Let $\lambda$ be a singular strong limit cardinal.
Prove that $2^\lambda = \lambda^{\mbox{cf}\lambda}$.
It has been a while since I had to prove anything relating to cardinals, and I am not sure where to start.
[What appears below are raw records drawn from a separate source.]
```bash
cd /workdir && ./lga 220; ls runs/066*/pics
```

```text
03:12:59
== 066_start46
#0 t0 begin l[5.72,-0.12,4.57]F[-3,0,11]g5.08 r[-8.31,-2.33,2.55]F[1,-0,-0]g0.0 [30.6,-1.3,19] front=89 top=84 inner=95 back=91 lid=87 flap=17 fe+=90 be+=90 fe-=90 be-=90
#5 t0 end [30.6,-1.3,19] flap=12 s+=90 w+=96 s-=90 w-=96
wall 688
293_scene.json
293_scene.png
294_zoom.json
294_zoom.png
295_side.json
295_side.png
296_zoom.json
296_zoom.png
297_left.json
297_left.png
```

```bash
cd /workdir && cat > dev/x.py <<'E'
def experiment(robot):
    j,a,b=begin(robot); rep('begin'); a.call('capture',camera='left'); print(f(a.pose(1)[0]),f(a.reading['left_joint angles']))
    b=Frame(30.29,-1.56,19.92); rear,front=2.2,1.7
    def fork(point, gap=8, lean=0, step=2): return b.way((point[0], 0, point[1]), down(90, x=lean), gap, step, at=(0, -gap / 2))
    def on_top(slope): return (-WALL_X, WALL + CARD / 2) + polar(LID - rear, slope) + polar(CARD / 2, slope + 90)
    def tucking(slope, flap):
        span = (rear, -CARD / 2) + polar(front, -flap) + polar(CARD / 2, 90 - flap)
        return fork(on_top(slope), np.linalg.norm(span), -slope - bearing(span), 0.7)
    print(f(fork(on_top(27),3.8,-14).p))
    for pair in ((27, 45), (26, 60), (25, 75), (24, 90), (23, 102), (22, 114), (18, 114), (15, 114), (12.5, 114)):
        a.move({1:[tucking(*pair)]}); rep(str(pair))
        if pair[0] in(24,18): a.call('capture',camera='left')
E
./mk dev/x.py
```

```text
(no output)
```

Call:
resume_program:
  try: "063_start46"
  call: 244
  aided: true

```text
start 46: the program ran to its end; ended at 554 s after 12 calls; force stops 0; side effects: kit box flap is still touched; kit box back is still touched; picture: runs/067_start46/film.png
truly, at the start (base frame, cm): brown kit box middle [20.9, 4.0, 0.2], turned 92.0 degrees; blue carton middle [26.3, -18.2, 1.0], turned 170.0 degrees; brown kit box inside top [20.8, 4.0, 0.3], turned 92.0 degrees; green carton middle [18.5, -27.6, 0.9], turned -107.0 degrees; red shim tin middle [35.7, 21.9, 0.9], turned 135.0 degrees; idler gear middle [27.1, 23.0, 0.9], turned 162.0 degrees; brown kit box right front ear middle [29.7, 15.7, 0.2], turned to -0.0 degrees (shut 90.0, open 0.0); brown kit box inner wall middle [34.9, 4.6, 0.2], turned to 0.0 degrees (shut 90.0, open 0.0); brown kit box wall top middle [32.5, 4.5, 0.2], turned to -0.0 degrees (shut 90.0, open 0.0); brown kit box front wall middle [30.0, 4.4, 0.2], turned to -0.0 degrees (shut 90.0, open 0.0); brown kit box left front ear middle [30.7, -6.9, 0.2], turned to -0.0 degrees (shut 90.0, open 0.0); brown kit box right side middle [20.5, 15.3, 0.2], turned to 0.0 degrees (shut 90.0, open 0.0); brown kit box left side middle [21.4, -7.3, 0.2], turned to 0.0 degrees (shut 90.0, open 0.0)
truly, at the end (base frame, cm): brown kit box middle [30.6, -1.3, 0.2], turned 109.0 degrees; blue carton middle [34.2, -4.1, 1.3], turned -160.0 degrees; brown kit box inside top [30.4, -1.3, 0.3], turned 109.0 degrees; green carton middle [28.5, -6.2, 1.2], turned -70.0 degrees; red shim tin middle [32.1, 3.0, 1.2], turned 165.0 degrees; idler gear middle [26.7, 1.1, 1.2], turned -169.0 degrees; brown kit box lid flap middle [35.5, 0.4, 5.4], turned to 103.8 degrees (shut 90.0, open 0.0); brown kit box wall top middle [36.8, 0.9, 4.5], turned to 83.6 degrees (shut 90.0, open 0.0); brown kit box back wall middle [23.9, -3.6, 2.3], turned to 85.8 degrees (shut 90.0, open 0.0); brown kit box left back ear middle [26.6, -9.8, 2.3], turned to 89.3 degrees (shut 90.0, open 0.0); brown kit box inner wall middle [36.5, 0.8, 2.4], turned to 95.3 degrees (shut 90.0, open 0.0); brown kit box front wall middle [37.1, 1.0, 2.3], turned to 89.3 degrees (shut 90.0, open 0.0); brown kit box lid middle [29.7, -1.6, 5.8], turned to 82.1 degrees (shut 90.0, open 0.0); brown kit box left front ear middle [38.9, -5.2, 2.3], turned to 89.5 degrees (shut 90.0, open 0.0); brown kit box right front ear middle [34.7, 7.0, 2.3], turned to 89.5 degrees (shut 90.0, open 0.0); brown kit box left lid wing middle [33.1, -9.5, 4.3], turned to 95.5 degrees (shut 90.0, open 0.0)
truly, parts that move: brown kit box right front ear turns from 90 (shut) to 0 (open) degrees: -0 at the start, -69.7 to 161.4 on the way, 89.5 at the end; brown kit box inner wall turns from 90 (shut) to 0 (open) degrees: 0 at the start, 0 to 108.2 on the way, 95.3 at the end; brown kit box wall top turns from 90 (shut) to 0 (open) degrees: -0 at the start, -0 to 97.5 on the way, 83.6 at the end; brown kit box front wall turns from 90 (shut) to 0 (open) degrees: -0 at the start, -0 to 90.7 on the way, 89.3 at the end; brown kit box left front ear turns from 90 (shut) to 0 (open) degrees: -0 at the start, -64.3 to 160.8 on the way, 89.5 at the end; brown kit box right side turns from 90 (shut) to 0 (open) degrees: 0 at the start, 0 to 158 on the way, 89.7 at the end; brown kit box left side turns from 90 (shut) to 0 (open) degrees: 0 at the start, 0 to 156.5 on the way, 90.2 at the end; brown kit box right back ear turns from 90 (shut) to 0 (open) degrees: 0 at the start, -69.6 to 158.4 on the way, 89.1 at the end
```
A little push in the right direction would be very appreciated.
(Not homework)
Let $\langle \lambda_\xi\rangle_{\xi<\operatorname{cf}\lambda}$ be a cofinal sequence of $\lambda$. Since $\sum_{\xi<\operatorname{cf}\lambda}\lambda_\xi =\lambda$, we get $$ 2^\lambda= 2^{\sum\lambda_\xi}=\prod_{\xi<\operatorname{cf}\lambda}2^{\lambda_\xi} \le \prod_{\xi<\operatorname{cf}\lambda} \lambda = \lambda^{\operatorname{cf}\lambda} $$ since $2^{\lambda_\xi}<\lambda$ for all $\xi<\operatorname{cf}\lambda$. (Check that $\lambda$ is a strong limit.) In other direction, by König's lemma we get $$ \lambda^{\operatorname{cf}\lambda}=\left( \sum_{\xi<\operatorname{cf}\lambda} \lambda_\xi\right)^{\operatorname{cf}\lambda} \le \left( \prod_{\xi<\operatorname{cf}\lambda} 2^\lambda\right)^{\operatorname{cf}\lambda} =2^{\lambda\cdot\operatorname{cf}\lambda}. $$ It is easy to check that $\lambda_\xi<2^\lambda$ for all $\xi<\operatorname{cf}\lambda$ and $2^{\lambda\cdot\operatorname{cf}\lambda}=2^\lambda$.